Most Americans want stimulus checks, reject GOP's 'red line' on liability protections, poll shows
With Congress bogged down on the next aid deal, Americans know what they want: a second round of stimulus checks, please. Student loan liability protection and forbearance can wait.
Two in three Americans said stimulus checks were the top provision of the next relief deal, according to the latest Yahoo Finance-Harris survey of 2,027 people, while fewer than one in four (23%) support corporate liability coverage and only 1 in 5 back student loan deferrals.
“The liability shield just doesn't make sense to people.

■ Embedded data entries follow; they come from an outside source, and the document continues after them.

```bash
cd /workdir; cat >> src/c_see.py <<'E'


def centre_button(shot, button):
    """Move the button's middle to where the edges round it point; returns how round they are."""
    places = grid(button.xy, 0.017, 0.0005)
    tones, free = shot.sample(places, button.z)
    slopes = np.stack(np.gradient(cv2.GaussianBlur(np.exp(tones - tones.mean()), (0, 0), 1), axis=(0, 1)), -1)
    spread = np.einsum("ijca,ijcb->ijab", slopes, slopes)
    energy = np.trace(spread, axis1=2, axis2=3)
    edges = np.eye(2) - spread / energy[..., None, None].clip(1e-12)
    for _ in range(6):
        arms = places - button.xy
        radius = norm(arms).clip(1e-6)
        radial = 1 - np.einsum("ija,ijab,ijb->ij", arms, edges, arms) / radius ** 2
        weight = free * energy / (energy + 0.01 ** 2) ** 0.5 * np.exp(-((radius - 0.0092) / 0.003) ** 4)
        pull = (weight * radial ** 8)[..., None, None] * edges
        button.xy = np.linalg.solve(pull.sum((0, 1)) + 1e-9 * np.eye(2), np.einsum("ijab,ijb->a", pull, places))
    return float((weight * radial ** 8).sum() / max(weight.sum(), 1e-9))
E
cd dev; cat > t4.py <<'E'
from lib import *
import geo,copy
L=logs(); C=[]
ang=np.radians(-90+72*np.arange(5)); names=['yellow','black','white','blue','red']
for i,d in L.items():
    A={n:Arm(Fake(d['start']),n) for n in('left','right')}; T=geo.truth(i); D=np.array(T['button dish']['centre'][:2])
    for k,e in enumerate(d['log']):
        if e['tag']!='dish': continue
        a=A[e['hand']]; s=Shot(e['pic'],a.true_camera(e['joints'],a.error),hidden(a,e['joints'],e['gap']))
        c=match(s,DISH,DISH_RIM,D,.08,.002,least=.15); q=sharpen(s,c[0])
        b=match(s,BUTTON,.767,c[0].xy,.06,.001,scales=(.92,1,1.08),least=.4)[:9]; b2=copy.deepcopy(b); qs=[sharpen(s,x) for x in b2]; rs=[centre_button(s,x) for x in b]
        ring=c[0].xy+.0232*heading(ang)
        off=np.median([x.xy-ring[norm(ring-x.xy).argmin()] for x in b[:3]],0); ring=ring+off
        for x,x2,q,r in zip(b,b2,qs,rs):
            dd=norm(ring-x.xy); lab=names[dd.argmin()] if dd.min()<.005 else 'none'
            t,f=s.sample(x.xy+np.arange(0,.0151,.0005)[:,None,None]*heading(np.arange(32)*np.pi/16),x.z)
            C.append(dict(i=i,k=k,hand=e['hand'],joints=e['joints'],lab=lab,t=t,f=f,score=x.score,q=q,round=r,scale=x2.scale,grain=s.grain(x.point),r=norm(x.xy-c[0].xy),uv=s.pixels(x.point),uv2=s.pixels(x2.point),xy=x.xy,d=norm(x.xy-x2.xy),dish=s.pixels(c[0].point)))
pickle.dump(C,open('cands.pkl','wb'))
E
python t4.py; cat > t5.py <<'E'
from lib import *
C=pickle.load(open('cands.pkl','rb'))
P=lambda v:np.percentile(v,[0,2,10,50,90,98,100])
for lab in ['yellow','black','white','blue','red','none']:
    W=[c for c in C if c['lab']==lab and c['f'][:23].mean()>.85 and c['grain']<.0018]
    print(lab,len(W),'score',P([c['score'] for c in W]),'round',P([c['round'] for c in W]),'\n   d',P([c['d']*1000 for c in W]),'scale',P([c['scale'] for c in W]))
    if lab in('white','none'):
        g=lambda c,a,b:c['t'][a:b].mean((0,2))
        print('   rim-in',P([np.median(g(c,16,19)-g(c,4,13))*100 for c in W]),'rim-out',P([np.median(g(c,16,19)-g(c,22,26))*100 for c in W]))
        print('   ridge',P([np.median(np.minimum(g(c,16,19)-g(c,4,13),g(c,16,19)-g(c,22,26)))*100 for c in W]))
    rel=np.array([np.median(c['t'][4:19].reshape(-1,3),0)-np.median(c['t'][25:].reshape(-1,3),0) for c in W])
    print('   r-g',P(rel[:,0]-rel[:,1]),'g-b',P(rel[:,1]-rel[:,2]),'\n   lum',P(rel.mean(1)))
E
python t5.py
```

People don't understand why this would be a priority, ”Gbenga Ajilore, a senior economist at the Center for American Progress, a nonprofit public policy research and advocacy organization, told Yahoo Money. "A liability label won't put food on the table, it won't keep people in their homes."
House Speaker Nancy Pelosi (D-CA) and Senate Majority Leader Mitch McConnell (R-KY) arrive to watch the coffin containing the remains of Rep. John Lewis (D-GA) emerging from the US Capitol in Washington, USA, July 29, 2020. Brendan Smialowski / Pool via REUTERS
Liability coverage would protect businesses, educational institutions and other employers from coronavirus-related claims made by workers who get sick while on the job. It's what Senate Majority Leader Mitch McConnell called the "red line" for Republicans during the stimulus negotiations, but it could be left out of the next deal if the Democrats agree to their key provisions - helping state and local governments - to be deleted.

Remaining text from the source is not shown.